Vita de Iêsoûs Kristos Theohuios selon Saint Loannes an 87



 
Citation :
Rouleau 16


Vous comprenez mes chers enfants, pourquoi je peux vous raconter ce qui s’est passé alors. J’étais en effet aux premières places, derrière Kristos, et mes yeux, mes oreilles, tous mes sens étaient en éveil comme dans les moments de grande détresse.
 
Arrivés dans le bureau du procurateur, celui-ci nous regarda et nous interrogea : 
" Qui de vous deux est celui qui se fait appeler Kristos ? " 
Nous répondîmes tous les deux d’une même voix: 
" C’est moi, Romain ! " 
 
Oui, mes chers enfants, j’aimais tellement Kristos que je souhaitais subir son châtiment à sa place et c’est pourquoi j’ai essayé d’attirer sur moi les soupçons… Mais ma candeur était grande : Pierre Ponce n’était pas dupe, il avait en face de lui un grand et bel homme et un jeune rebelle. C’est donc naturellement qu’il s’adressa au premier en ces termes : 
 
" Ainsi, tu es celui qui se fait appeler le messie, le guide, le miroir de la divinité ? et tu troubles l’ordre de la cité ? " 
" Tu l’as dit ! " répondit Christos. 
" Ecoute, reprit Pierre Ponce, depuis que tu es à Jérusalem, la cité se porte mal, le pain est rassis, les légumes passés, le poisson puant, et la viande nauséabonde. Tout cela parce que maintenant, les gens ne veulent plus rien faire d’autre que de t’écouter. De plus, tu fragilises le pouvoir de Rome et le culte païen en débitant des âneries plus grosses que toi sur l’amour et toutes ces conneries auxquelles personne ne croit ! Tiens, je viens de recevoir une plainte du grand chef des prêtres païens ; il paraît que tu t’es payé sa fiole, c’est du joli ! " 
 
La figure de Kristos se fendit d’un grand sourire, avant qu’il ne réponde : 
" Oui, je le sais.

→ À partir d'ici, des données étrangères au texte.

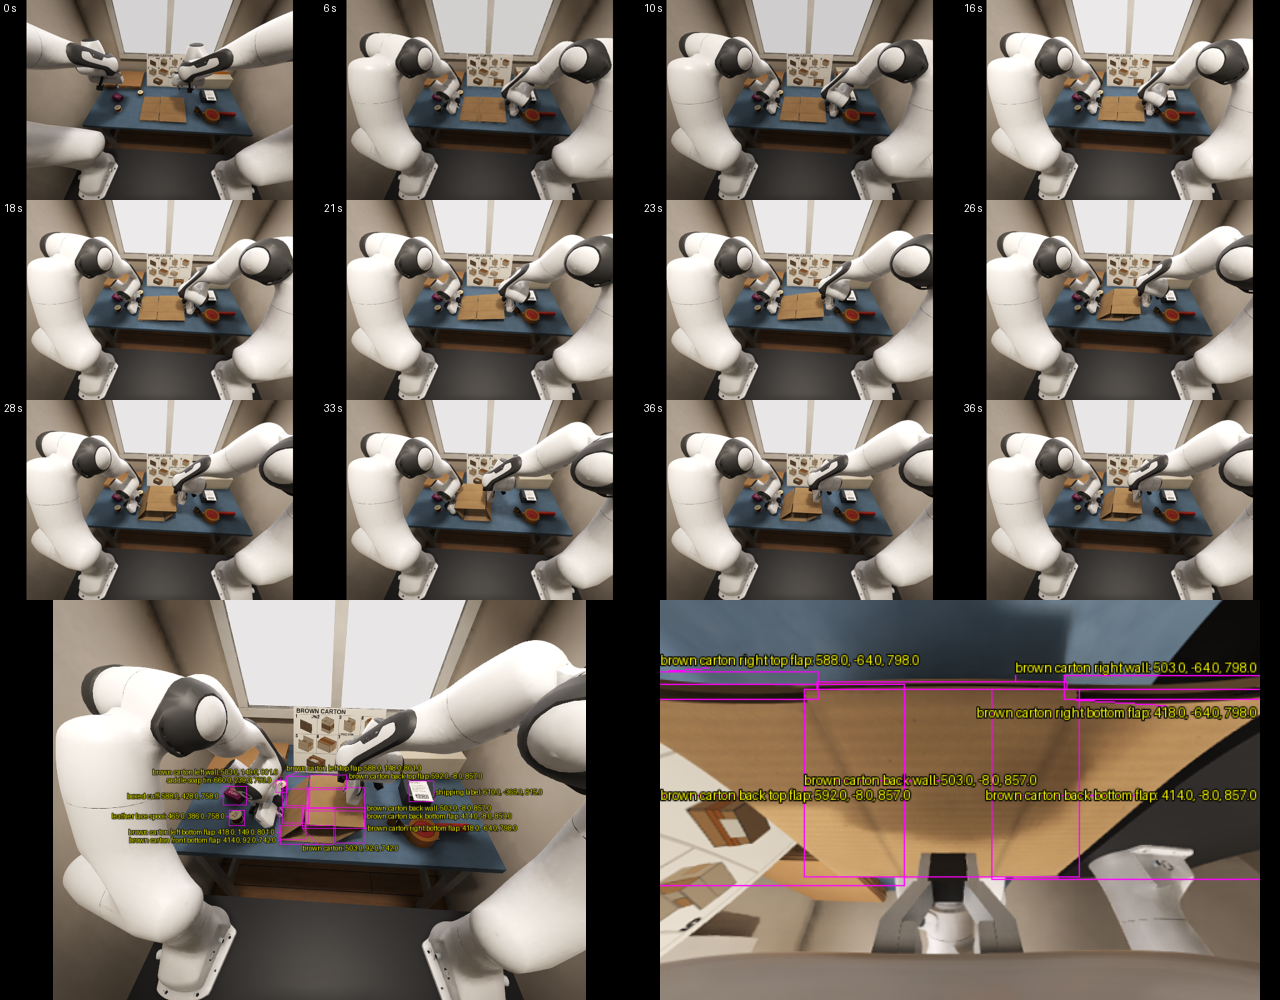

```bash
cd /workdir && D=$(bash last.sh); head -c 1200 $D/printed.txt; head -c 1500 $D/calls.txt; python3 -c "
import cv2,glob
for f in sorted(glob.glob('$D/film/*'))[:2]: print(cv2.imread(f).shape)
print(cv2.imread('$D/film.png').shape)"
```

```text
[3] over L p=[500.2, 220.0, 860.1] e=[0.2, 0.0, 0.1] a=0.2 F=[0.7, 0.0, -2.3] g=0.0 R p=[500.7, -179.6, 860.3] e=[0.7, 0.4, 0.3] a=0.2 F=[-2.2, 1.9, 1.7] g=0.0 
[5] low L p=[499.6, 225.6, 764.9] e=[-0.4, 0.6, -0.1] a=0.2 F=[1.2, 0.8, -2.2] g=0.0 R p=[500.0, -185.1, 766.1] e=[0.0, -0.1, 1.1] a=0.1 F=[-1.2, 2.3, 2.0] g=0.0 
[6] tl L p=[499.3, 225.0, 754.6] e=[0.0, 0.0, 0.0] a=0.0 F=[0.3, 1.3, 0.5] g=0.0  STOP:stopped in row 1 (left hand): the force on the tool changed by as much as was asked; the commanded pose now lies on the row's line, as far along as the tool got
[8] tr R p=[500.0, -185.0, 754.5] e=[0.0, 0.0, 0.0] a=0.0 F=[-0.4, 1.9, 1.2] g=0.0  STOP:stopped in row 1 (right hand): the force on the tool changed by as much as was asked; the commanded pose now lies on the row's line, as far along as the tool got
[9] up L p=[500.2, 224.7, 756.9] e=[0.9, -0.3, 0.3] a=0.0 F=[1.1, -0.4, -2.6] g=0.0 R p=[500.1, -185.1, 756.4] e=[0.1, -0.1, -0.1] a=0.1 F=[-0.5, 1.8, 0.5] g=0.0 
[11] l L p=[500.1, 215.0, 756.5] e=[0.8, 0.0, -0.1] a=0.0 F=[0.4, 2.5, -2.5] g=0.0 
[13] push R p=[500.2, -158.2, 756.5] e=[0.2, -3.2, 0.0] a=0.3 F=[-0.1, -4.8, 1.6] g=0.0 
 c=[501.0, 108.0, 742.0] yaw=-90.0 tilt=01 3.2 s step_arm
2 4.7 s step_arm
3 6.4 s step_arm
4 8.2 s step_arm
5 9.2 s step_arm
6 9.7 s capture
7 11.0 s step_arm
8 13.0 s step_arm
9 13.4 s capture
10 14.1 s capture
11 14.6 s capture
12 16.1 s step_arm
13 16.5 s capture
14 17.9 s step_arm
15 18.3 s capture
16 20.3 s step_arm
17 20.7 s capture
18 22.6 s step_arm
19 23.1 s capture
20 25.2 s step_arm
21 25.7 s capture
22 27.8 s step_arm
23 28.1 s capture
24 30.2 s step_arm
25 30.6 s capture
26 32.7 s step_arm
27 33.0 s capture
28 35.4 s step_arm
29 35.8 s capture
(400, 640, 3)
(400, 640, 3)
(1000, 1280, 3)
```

Votre Empire vit tel une roue à aube. Chaque mécanisme a la place qui lui convient de part sa naissance, et accomplit régulièrement la tâche pour laquelle il a été créé. Et vous profitez de cela en asservissant les peuples, et les forçant à travailler pour des salaires indécents. Or, voilà que moi, qui apporte la vérité, je gène, c’est classique… Je connais un gars qui dit ça très bien, d’ailleurs : Le premier qui dit la vérité, il se fera assassiner ! " 
 
Pierre Ponce dit alors : " Comment, n’approuves-tu pas l’esclavage ? même quand il est exercé sur d’autres peuplades que la tienne ? " 
 
" Non, affirma Kristos, la solidarité doit maintenant dépasser le simple cadre de la cité ! Nous sommes tous humains et en cela des créatures de Dieu. C’est pour cette raison que faire travailler un vagabond à la mine pour moins de dix-sept écus est une honte, même s’il vient d’une autre Cité. Et le faire suer pour moins de dix-huit écus, en le faisant tuer veau, vache, cochon, couvée, est un scandale ! " 
 
Pierre Ponce était agacé… Il lui déclara alors : 
" Kristos tu seras banni. Maintenant dégage. Affaire suivante : Kramer contre Kramer. Ah, et n’oubliez pas de libérer Bar-Tabac, c’est jour d’amnistie aujourd’hui. " 
 
Alors, Kristos s’étonna de la sentence, et prononça ces paroles : 
" Procurateur ! Tu peux me bannir, mais dans quelque cité que je serai, j’agirai toujours ainsi, et deviendrai un même danger pour la plénitude des Empires et des républiques qui constituent le monde." 
 
Ponce fut excédé et lui répondit : "Puisque tu te dis si sage, et que j'ai des aigreurs d'estomac, tu seras crucifié, comme les agitateurs, et en prime supplicié pour m’avoir fait perdre mon temps et troublé ma digestion. Fallait pas me chercher ! ". 
 
Puis, Ponce remarqua ma présence, et il eut pitié de moi et de mon jeune âge, me voyant en larmes. Il se tourna vers un des ses gardes et lui dit : 
" Quant à lui, mettez le dehors, allez hop ! " 
 
Mais Kristos m’attrapa par la manche et eut le temps de me dire à l’oreille : 
" Mon corps va subir mille supplices, mais c’est pour que votre âme n’ait pas à les subir. Lorsque vous prierez le Très Haut, consacrez le pain et le vin de l'amitié, symboles de ma chair et de mon sang, afin de ne jamais oublier mon sacrifice pour vous. Rendez également hommage à ceux qui, par leur vertu, seront un exemple à vos yeux de l’amour qui est dû à Dieu. En vérité, il n’est pas de plus bel hommage à Dieu que d’aimer sans rien attendre en retour. " 
 
Les derniers mots furent criés car l’on emportait Kristos dans les geôles tandis que des gardes m’empoignaient pour me jeter dehors.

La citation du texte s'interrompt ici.